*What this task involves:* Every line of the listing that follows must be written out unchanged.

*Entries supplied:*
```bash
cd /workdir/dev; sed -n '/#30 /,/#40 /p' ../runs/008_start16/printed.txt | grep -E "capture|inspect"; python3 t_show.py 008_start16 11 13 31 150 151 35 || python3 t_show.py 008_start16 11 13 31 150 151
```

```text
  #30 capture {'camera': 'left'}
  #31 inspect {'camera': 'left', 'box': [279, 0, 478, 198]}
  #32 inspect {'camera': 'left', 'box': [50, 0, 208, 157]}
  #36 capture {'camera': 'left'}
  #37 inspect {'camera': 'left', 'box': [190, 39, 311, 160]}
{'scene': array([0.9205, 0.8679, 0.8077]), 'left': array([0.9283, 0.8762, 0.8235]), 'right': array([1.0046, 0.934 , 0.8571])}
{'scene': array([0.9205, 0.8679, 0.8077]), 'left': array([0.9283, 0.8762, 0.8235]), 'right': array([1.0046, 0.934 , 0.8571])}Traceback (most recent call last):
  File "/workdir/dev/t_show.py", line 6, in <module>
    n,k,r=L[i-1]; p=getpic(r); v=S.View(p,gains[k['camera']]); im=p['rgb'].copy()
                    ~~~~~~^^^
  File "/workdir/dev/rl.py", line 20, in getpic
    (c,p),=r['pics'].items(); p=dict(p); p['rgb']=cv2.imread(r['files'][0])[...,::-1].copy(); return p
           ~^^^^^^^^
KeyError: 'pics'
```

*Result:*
```bash
cd /workdir/dev; sed -n '/#30 /,/#40 /p' ../runs/008_start16/printed.txt | grep -E "capture|inspect"; python3 t_show.py 008_start16 11 13 31 150 151 35 || python3 t_show.py 008_start16 11 13 31 150 151
```

```text
  #30 capture {'camera': 'left'}
  #31 inspect {'camera': 'left', 'box': [279, 0, 478, 198]}
  #32 inspect {'camera': 'left', 'box': [50, 0, 208, 157]}
  #36 capture {'camera': 'left'}
  #37 inspect {'camera': 'left', 'box': [190, 39, 311, 160]}
{'scene': array([0.9205, 0.8679, 0.8077]), 'left': array([0.9283, 0.8762, 0.8235]), 'right': array([1.0046, 0.934 , 0.8571])}
{'scene': array([0.9205, 0.8679, 0.8077]), 'left': array([0.9283, 0.8762, 0.8235]), 'right': array([1.0046, 0.934 , 0.8571])}Traceback (most recent call last):
  File "/workdir/dev/t_show.py", line 6, in <module>
    n,k,r=L[i-1]; p=getpic(r); v=S.View(p,gains[k['camera']]); im=p['rgb'].copy()
                    ~~~~~~^^^
  File "/workdir/dev/rl.py", line 20, in getpic
    (c,p),=r['pics'].items(); p=dict(p); p['rgb']=cv2.imread(r['files'][0])[...,::-1].copy(); return p
           ~^^^^^^^^
KeyError: 'pics'
```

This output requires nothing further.